Sunday, January 07, 2007

And......scene

Ok, folks. It's over. I tried, but now it's officially over.

I am no longer going to keep this blog. This is my final post.

I started this blog with the intent of tracking new things that I'd done in the Twin Cities. My initial New Year's resolution for 2006 was to do one new thing in the Twin Cities every week, and then blog about that new thing. By March, I quickly realized that goal wasn't going to be realized.

No matter what, life tends to take over and take the lead from you. I realized that I just didn't have the time to devote to doing one new thing every week, not to mention the money. Not that I'm complaining at all; I had a phenomenal 2006. I shared in so much joy this year - three friends got married, my sister graduated from college, my mom celebrated a milestone birthday, I GOT ENGAGED! It was a great year. But with all of these big life changes, small trips to the local museum or nights out at a new restaurant got lost.

After my realization that the "new things" part of my resolution was a lost cause, I still had the devotion to writing about life in general. I thought that it was such an amazing thing, this blogging world. A world where a person can write about any and everything they want, and no one can stop them.

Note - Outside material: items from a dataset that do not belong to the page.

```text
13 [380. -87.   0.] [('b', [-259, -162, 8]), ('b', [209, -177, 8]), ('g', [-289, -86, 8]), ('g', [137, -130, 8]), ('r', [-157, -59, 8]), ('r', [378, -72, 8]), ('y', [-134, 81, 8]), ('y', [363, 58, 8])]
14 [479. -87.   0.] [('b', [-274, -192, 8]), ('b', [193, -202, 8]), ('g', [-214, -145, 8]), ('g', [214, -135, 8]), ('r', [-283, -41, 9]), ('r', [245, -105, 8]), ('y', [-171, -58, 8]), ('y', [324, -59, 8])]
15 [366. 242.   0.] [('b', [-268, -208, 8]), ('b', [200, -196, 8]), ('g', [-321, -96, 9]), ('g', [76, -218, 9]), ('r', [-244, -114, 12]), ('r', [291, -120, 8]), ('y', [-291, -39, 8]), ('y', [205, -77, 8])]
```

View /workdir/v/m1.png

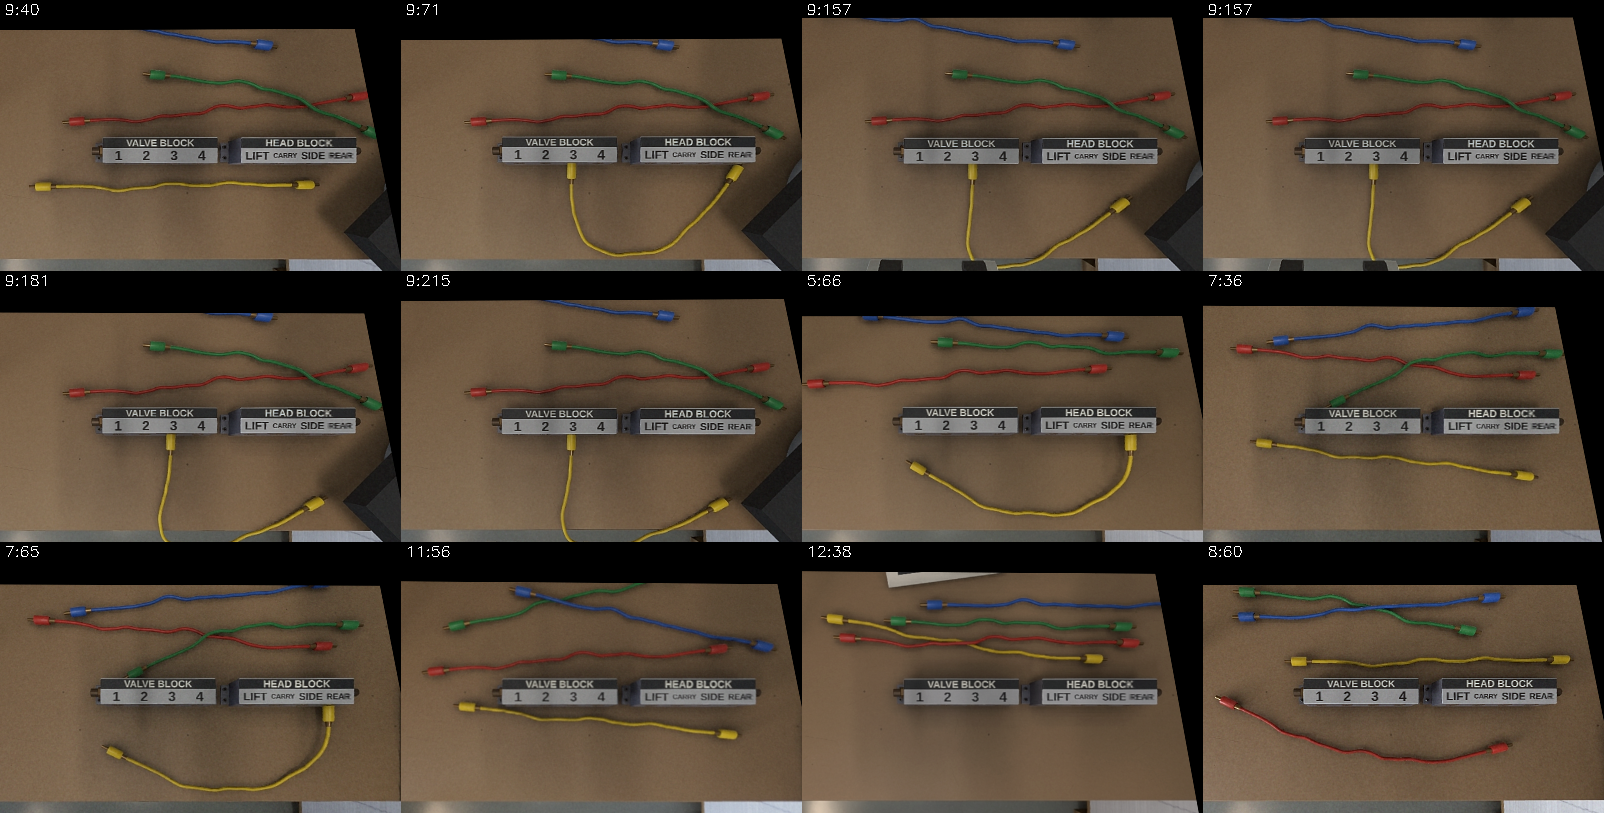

I found myself perusing other blogs and reading about other people, and becoming fascinated with the world out there.

As time went on, though, I began to lose my enthusiasm for blogging. As I stated a few weeks ago, I started to dread blogging. I would go do something so fun, and then be a bit irritated that I "had" to blog about it. So, I stopped blogging altogether for a while. And for the most part, I didn't miss it at all.

And then, for some reason, one day in December, I really wanted to blog. I wanted to again share my life and my stories with the people out there in the world. I regained my excitement about blogging.

For about two weeks.

Now, I'm back to where I was in October, back to not wanting to write in this format, back to not caring to share my life with others in this manner. I realized that, for the most part, the people who read my blog are my friends and family who already know all about my life. They don't need to read about it on some blog.

And, if I want to write about something, I should be writing it down in my own personal books, for myself and no one else. I shouldn't be writing superficially about things, being careful not to delve into raw emotion because I know that, for example, my mom is reading. I should be writing for my own self. Twenty years from now, I won't have a silly blog to reflect upon; I'll have books filled with my thoughts and emotions and memories of a certain day.

Now, please don't get me wrong and think that I'm saying that blogging is silly or stupid. I don't think that's the case at all. In fact, there are many, many blogs that I read consistently and I love reading them. (Shameless plug: http://breakthechain.blog.com) I think that for some blogging is a great way to share part of yourself with the world. But, I am saying that I had wrong intentions with this blog, and that for me, blogging is not the way in which I should chose to express myself or to spend my own time.

That being said, I have enjoyed this blog for the most part. At times, it was very fun to post about big life events and to hear what others out in the world had to say about it.